STRUCTURE OF THE ADDITION PRODUCTS OF AROMATIC AMINES WITH CADMIUM HALIDES

(Presented by Academician N. V. Belov, 3 I 1960)

The absorption of light, stereochemistry, stability, and other properties of complex compounds of elements occupying the middle of the large periods of D. I. Mendeleev’s system depend on chemical bonds involving \(d\)-orbitals. In the formation of complexes, ions and molecules coordinated around the central atom create an electric field around it. The superposition of the latter leads to splitting of the degenerate \(d\)-level, for example, with an octahedral arrangement of ligands, into a triplet \(d_{\varepsilon}\) and a doublet \(d_{\gamma}\). At present it is believed that the bond between the central atom and the ligands is, at least in part, covalent. Applying the molecular-orbital method, Van Vleck \((^1)\) considered the bonding and antibonding bonds that result from the combination of the ligand \(\sigma\)-orbitals and the \(d_{\gamma}\)-orbitals of the cation. Other authors additionally take into account the contribution of \(\pi\)-orbitals—Kimball \((^2)\) for the case when the ligand is an electron acceptor, and Griffith and Orgel \((^3)\) for the case when the cation is the acceptor. Williams \((^4)\) believes that unsaturated ligands accept electrons from the \(d_{\varepsilon}\)-orbitals. Since molecular orbitals extend over the entire complex, its stability should increase as the number of attached ligands increases. Irving and Williams \((^5)\) see in this an explanation of the fact that the difference between stepwise stability constants is smaller for chelating aromatic ligands than for analogous aliphatic compounds. Williams expressed the opinion that \(\pi d_{\varepsilon}\)-bonds may be of decisive importance for the spatial structure of complexes and that, therefore, aliphatic amines of zinc are generally tetrahedral, whereas aromatic amines show no tendency to remain with coordination 4, and in these cases the cation gives octahedral complexes.

In our work \((^6)\) it was shown that the addition product of an aromatic amine (\(n\)-toluidine) with zinc chloride has a molecular lattice in which zinc is surrounded by 2 chlorine atoms and 2 nitrogen atoms, i.e., the same structure as zinc chloride diammine \( \mathrm{ZnCl_2 \cdot 2NH_3} \) \((^7)\). Thus it turned out that the conclusion reached by Williams does not agree with reality, and the replacement of ammonia by aromatic amines does not change the coordination number of zinc in compounds of the type \( \mathrm{ZnX_2 \cdot 2A} \).

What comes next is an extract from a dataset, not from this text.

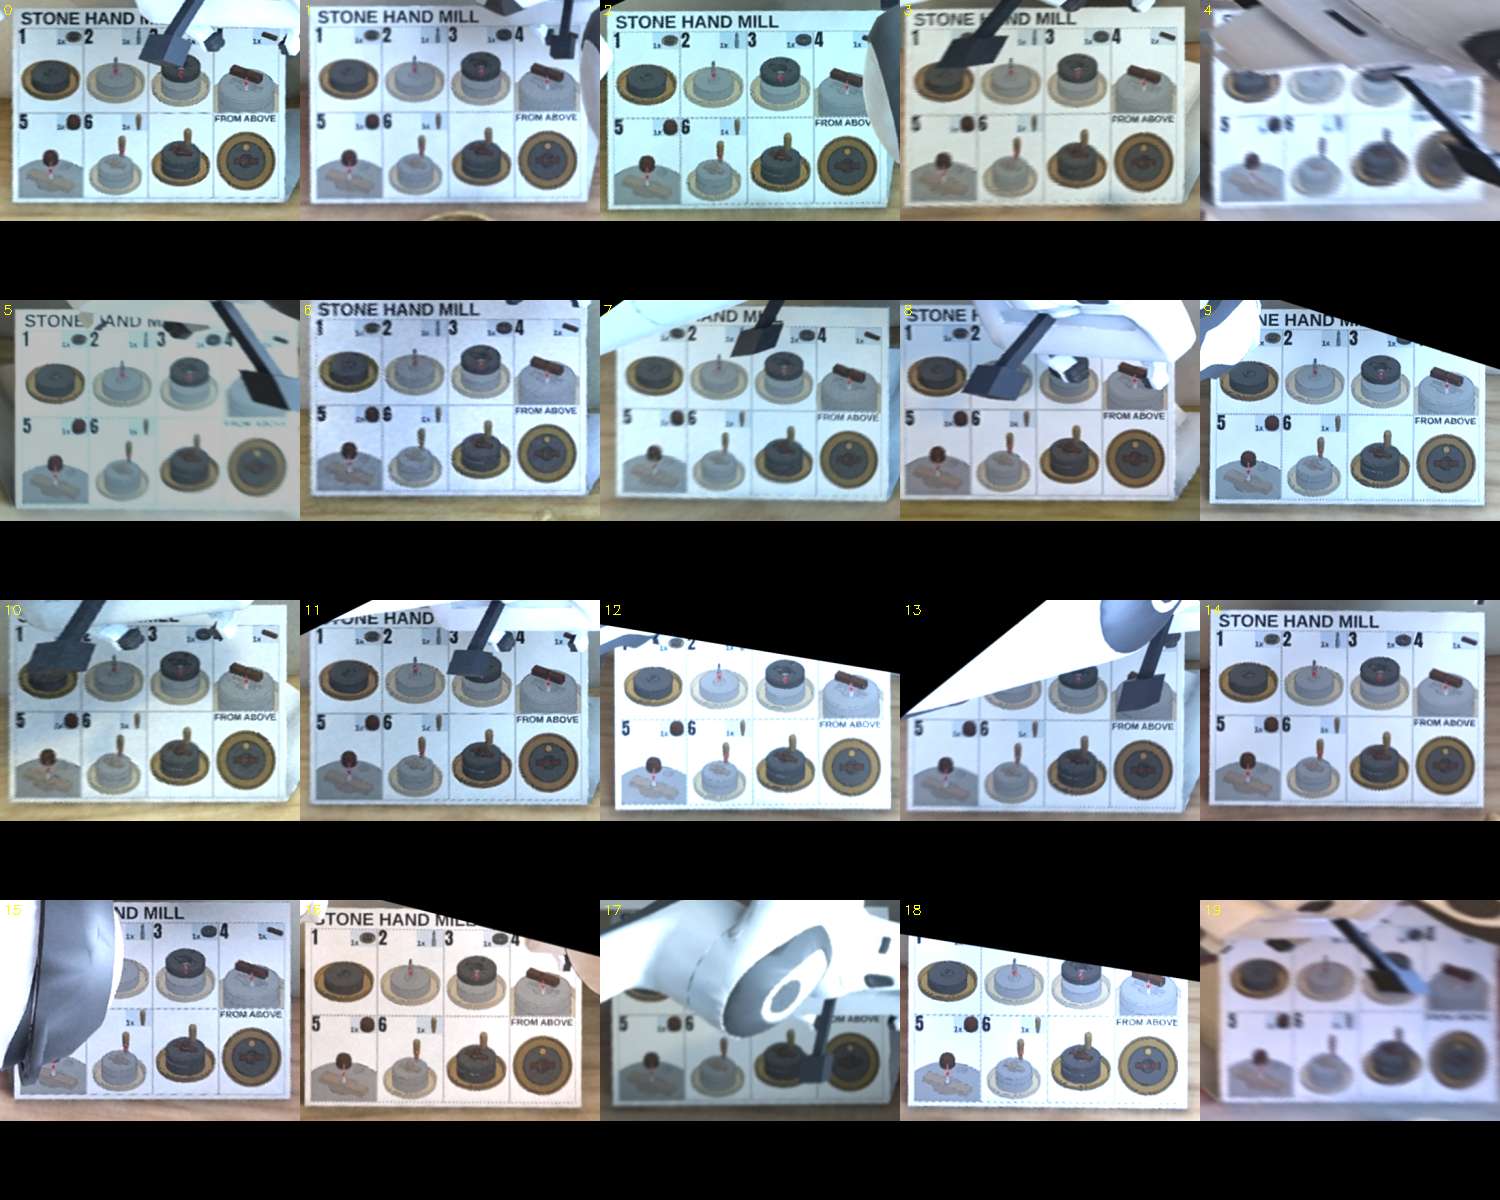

As MacGillavry and Bijvoet \((^8)\) showed, the addition product of ammonia with cadmium chloride has a chain structure with the coordination number of the metal equal to 6. It was of particular interest to compare the structures of the addition products of aliphatic and aromatic amines with cadmium.

The addition products of aniline or \(n\)-toluidine with cadmium halides have the composition \( \mathrm{Cd\,Hal_2 \cdot 2\,Amine} \).

For the X-ray structural investigation, the addition product of aniline with cadmium iodide was taken. This product was obtained by mixing hot-

methanolic solutions of cadmium iodide and aniline in a molar ratio of 1 : 4. The crystals had the form of white rods.

\[ \begin{aligned} &\text{Found, \%: } && \mathrm{Cd}\ 20.21;\ \mathrm{J}\ 45.93\\ &\mathrm{CdJ_2\cdot 2C_6H_7N.}\quad \text{Calculated, \%: } && \mathrm{Cd}\ 20.34;\ \mathrm{J}\ 45.94 \end{aligned} \]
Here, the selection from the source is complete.